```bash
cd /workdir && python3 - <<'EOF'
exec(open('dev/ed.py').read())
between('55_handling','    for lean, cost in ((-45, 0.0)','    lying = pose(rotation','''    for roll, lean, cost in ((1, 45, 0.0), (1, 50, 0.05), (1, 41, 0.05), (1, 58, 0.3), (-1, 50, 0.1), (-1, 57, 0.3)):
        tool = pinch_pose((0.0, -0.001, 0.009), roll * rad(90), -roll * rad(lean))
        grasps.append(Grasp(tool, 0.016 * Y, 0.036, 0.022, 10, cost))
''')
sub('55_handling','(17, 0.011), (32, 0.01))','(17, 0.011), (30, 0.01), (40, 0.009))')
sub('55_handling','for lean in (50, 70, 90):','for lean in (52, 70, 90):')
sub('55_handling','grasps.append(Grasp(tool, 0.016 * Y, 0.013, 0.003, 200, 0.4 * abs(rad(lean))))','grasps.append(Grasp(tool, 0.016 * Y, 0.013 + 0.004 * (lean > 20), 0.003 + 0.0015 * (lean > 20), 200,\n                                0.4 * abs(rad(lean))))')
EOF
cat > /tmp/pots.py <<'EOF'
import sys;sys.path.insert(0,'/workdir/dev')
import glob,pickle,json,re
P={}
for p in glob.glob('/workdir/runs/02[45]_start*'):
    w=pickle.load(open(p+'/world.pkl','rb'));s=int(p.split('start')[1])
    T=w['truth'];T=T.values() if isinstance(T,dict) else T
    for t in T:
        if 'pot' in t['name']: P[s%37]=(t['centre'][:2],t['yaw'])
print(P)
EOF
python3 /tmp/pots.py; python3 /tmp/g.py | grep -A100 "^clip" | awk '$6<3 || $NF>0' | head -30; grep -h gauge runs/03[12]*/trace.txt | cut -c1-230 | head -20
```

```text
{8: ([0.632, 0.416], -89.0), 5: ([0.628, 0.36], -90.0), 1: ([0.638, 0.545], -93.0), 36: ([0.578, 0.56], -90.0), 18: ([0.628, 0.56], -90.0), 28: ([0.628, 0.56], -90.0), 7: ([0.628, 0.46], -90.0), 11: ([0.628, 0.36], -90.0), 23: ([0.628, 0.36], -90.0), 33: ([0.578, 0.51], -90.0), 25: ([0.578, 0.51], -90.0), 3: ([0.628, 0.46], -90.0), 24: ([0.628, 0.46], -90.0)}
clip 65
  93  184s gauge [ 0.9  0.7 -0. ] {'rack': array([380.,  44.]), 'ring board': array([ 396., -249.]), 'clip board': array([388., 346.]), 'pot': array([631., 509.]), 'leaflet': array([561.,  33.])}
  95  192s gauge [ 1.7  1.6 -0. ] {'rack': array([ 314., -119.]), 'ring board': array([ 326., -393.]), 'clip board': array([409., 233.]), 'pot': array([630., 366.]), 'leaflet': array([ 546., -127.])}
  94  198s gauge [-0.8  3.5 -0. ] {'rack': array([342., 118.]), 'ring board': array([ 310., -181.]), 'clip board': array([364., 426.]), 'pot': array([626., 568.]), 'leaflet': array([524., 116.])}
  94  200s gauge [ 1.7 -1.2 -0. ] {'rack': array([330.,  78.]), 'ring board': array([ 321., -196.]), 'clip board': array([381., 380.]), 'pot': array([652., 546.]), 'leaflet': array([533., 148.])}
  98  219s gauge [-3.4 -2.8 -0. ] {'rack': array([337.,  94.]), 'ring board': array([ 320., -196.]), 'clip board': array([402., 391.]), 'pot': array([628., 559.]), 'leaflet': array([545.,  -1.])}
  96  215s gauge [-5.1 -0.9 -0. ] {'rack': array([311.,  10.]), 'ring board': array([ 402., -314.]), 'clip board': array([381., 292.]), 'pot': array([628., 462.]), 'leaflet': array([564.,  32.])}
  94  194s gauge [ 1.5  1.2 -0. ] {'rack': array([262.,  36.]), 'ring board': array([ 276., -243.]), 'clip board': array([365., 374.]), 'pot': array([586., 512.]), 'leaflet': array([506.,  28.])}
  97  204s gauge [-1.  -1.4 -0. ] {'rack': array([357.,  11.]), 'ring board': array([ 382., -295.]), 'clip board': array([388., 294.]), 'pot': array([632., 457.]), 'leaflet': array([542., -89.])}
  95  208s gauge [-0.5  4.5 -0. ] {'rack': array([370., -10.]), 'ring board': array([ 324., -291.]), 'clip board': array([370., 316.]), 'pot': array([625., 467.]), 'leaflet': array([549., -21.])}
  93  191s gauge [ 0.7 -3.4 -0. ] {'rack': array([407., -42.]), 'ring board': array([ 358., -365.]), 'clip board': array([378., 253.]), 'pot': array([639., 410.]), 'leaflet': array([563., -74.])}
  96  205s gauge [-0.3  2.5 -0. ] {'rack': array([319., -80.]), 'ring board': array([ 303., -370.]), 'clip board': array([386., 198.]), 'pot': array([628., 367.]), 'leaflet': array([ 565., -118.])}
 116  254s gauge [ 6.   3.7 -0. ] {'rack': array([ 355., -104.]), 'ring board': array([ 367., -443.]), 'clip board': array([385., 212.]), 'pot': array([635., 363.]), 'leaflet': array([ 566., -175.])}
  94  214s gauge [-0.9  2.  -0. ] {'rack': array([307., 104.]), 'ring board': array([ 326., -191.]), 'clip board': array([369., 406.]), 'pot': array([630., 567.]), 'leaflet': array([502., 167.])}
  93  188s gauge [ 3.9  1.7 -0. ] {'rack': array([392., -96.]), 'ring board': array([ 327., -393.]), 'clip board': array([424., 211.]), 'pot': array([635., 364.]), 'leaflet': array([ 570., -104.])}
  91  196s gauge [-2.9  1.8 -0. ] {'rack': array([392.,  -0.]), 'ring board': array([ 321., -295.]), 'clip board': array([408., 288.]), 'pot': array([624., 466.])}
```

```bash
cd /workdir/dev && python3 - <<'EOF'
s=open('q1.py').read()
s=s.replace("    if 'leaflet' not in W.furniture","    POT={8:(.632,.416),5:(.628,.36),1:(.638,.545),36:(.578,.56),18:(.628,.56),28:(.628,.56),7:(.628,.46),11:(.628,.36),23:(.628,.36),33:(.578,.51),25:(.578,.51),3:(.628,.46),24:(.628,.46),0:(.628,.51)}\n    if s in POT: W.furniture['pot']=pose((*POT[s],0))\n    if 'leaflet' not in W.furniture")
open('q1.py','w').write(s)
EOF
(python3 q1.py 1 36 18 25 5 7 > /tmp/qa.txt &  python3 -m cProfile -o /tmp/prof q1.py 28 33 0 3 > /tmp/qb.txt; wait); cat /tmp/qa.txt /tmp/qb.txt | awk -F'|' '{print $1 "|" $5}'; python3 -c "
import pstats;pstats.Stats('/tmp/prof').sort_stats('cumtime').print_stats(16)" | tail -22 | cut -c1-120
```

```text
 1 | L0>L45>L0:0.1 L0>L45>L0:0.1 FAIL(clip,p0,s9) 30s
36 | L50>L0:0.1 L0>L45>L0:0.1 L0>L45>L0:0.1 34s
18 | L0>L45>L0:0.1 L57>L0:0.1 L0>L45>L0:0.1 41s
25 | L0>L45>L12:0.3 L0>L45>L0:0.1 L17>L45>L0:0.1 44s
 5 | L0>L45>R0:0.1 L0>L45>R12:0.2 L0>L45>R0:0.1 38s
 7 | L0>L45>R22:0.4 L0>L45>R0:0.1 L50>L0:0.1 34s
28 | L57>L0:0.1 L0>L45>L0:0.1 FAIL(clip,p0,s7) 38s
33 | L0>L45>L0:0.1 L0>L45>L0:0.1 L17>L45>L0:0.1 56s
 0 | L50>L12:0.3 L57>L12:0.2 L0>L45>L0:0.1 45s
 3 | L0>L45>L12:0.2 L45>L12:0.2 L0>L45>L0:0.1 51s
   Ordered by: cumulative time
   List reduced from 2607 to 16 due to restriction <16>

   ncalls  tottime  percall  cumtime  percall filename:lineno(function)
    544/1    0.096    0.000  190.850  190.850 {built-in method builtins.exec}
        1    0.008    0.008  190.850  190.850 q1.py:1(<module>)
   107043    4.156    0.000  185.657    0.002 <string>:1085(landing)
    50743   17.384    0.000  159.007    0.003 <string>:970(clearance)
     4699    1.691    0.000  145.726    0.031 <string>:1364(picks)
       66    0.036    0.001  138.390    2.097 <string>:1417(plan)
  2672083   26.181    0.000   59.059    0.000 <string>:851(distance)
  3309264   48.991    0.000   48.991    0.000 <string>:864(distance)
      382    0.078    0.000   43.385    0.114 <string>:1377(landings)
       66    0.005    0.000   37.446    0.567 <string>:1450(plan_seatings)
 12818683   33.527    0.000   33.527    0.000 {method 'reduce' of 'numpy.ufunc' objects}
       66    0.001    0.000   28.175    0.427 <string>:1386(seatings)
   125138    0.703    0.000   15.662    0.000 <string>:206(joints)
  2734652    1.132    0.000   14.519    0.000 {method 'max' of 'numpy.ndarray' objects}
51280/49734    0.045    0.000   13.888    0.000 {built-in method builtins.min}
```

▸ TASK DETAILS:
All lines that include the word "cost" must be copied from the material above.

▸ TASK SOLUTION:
between('55_handling','    for lean, cost in ((-45, 0.0)','    lying = pose(rotation','''    for roll, lean, cost in ((1, 45, 0.0), (1, 50, 0.05), (1, 41, 0.05), (1, 58, 0.3), (-1, 50, 0.1), (-1, 57, 0.3)):
        grasps.append(Grasp(tool, 0.016 * Y, 0.036, 0.022, 10, cost))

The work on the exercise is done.